Doc: "Jen, open your eyes! Open your eyes" {screams} {loud, loud scream} "It's a girl" {newborn cries} "Oh my God, it's a girl" {husband joyously cries and nervously laughs} "Hi sweetie!" "Can you believe it's a girl?" {husband cries and laughs more} {"You did great"}"She's perfect" "I'm sorry! Did I yell too loud?" "I think I yelled too loud"

I did this. And it was beautiful.

I completely understand why a woman would choose to have an epidural. I completely understand why a woman would never have a VBAC (vaginal birth after c-section). I completely understand why a woman would learn her baby's gender pre-birth. But I loved the pure, raw emotion in that delivery room on 11/11/16. My husband cried in the most passionate way I've ever seen a person cry. One moment I was feeling a pain unlike anything I'd ever experienced before. The next moment, ultimate joy. I've never felt so alive in all my life.

All pregnancies are different. All women are different. All deliveries are different. All babies are different. And all are beautiful.

Just know this, if you are a competitive woman who wants to give birth without pain meds, you can do it. I mean, if the lady who threw a fit about ripping off a Band-Aid can do it, so can you.

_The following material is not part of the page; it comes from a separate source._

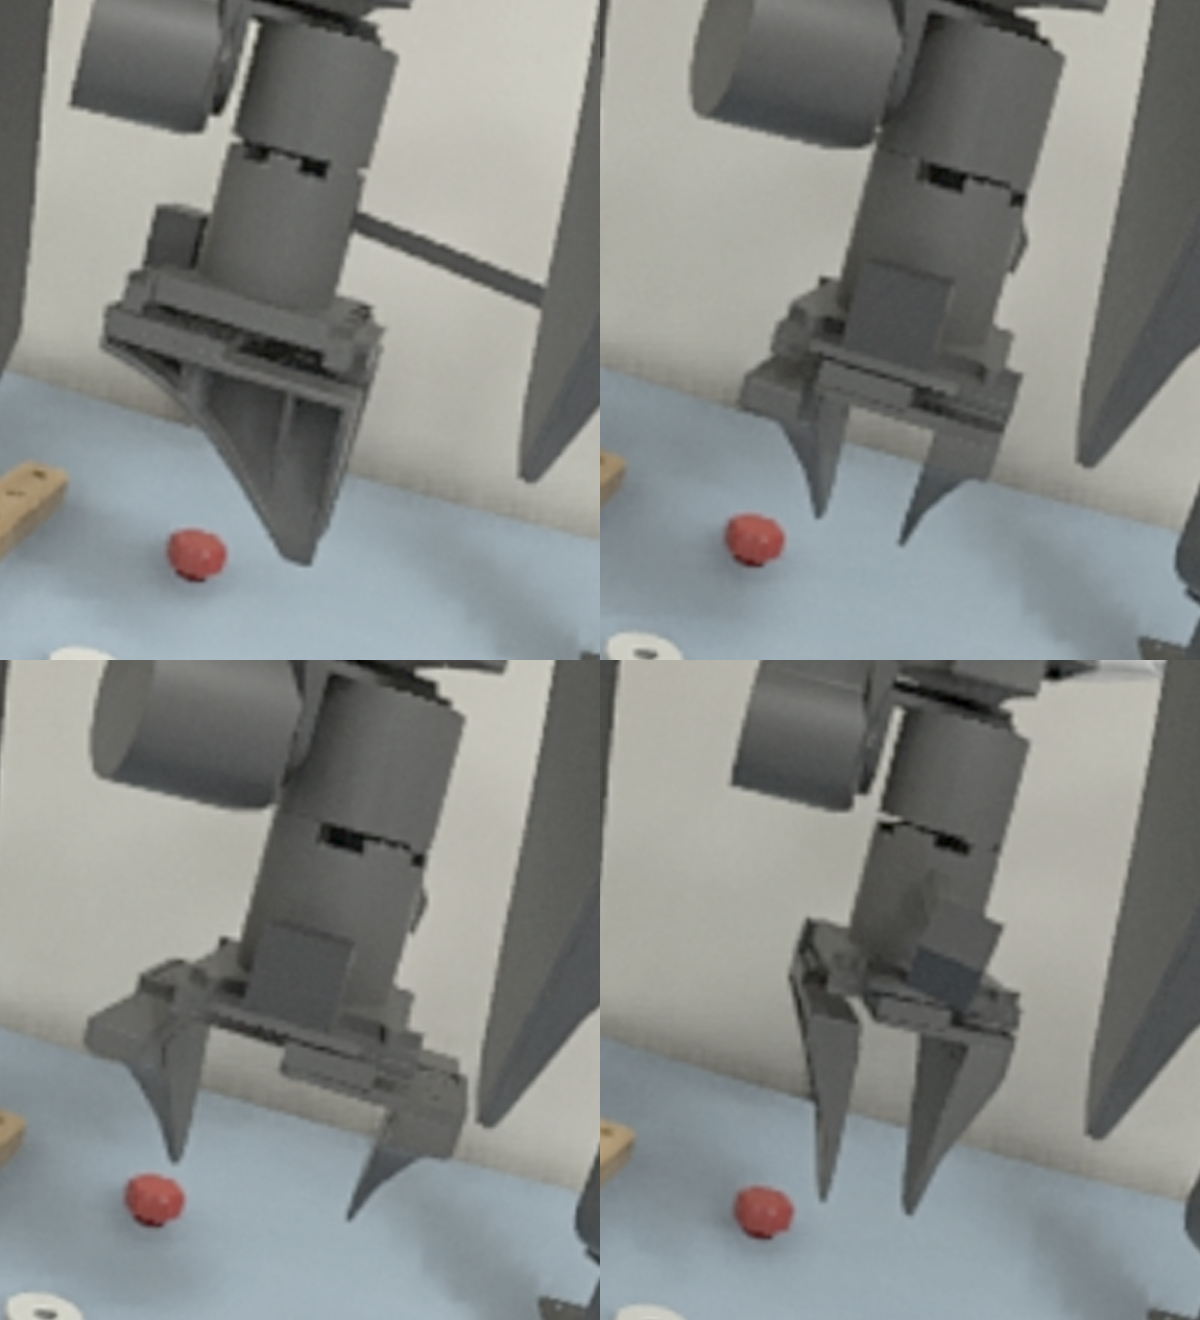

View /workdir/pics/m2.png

(Mamas, I cannot recommend the birthing gown I'm wearing in the below photo enough! My dear friend got it for me. It is from her sister-in-law's company, Della B.. Since I was in the tub right before I gave birth, I did not have it on for my actual delivery, but it has all the snaps, zippers, etc. to be functional for delivery and breastfeeding. There's a recovery gown too. I think I wore mine the whole time I was in the hospital and when I got home! It was such an incredibly thoughtful gift!)


  1. The agony & the ecstasy, so beautiful your experience, inspiration & courage. Thank you for sharing this remarkable experience & so happy for you & your hubby!

  2. Thank you so much for you kind words!!! It truly was incredible.

  3. I had one epidural with my 2nd child after we found out he would be stillborn. I chose to do it because my heart was so broken I did not think I could tolerate any more pain. I regret it to this day. I was miserable after the delivery, not only because I was going home without a baby to hold in my arms, but because I had missed out on the experience. I have 3 beautiful children that I was able to take home and hold in my arms and I chose to have them naturally. It does take courage, but you find out that you are stronger than you ever thought possible. Thank you for sharing your experience!

  4. Jill, I'm so sorry you had to go through that. Thank you for sharing your story. You certainly are incredibly strong. I am so glad to hear you have three beautiful children although I'm sure that does not erase the pain you experienced.